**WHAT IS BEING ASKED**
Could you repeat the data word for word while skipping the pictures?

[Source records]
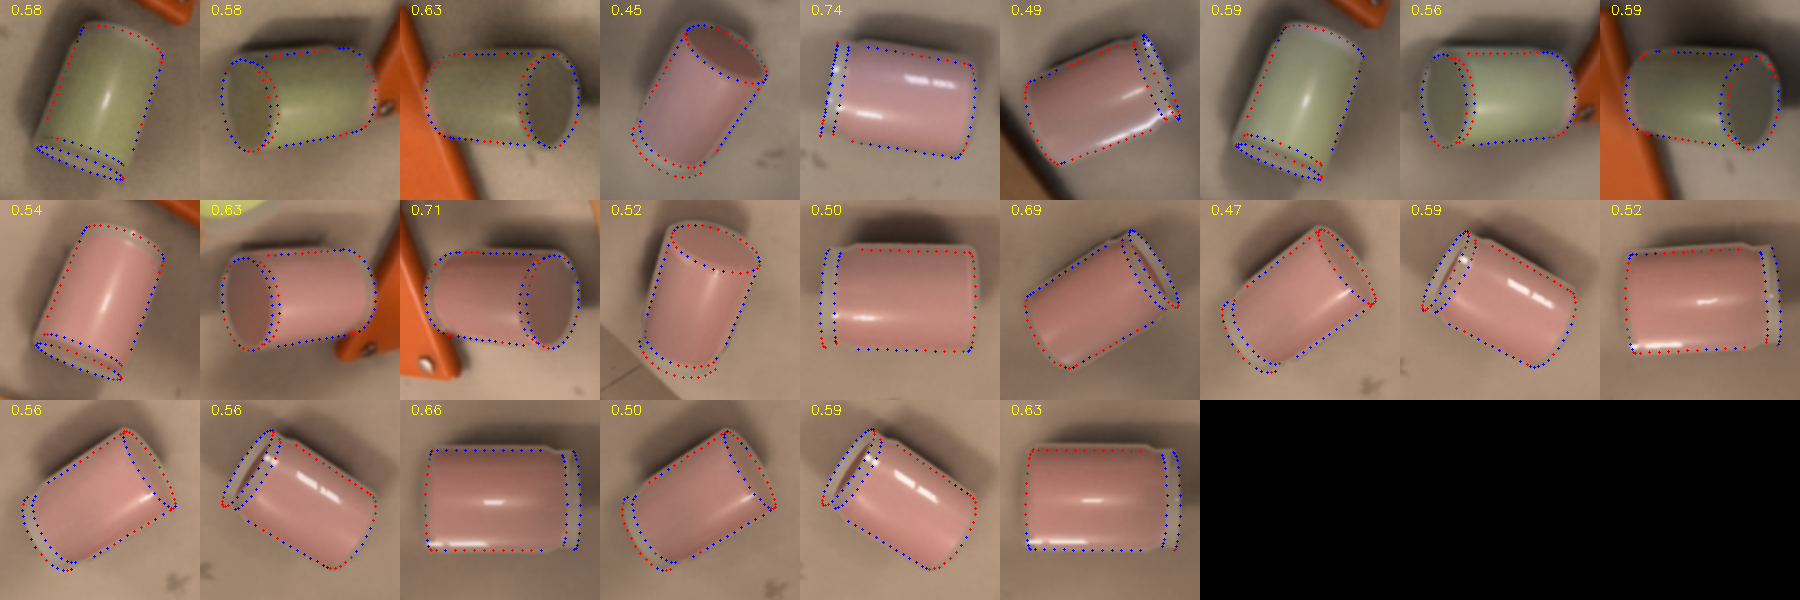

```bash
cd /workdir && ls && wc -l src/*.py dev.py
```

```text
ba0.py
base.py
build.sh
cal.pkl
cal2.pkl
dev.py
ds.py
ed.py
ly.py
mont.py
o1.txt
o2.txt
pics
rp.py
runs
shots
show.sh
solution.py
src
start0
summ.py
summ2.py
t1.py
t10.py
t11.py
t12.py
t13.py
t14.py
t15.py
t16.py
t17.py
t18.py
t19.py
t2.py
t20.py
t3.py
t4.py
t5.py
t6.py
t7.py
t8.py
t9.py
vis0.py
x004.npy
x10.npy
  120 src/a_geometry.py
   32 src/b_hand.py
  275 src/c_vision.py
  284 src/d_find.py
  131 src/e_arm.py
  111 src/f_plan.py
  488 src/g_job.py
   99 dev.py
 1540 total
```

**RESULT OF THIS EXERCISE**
```bash
cd /workdir && ls && wc -l src/*.py dev.py
```

```text
ba0.py
base.py
build.sh
cal.pkl
cal2.pkl
dev.py
ds.py
ed.py
ly.py
mont.py
o1.txt
o2.txt
pics
rp.py
runs
shots
show.sh
solution.py
src
start0
summ.py
summ2.py
t1.py
t10.py
t11.py
t12.py
t13.py
t14.py
t15.py
t16.py
t17.py
t18.py
t19.py
t2.py
t20.py
t3.py
t4.py
t5.py
t6.py
t7.py
t8.py
t9.py
vis0.py
x004.npy
x10.npy
  120 src/a_geometry.py
   32 src/b_hand.py
  275 src/c_vision.py
  284 src/d_find.py
  131 src/e_arm.py
  111 src/f_plan.py
  488 src/g_job.py
   99 dev.py
 1540 total
```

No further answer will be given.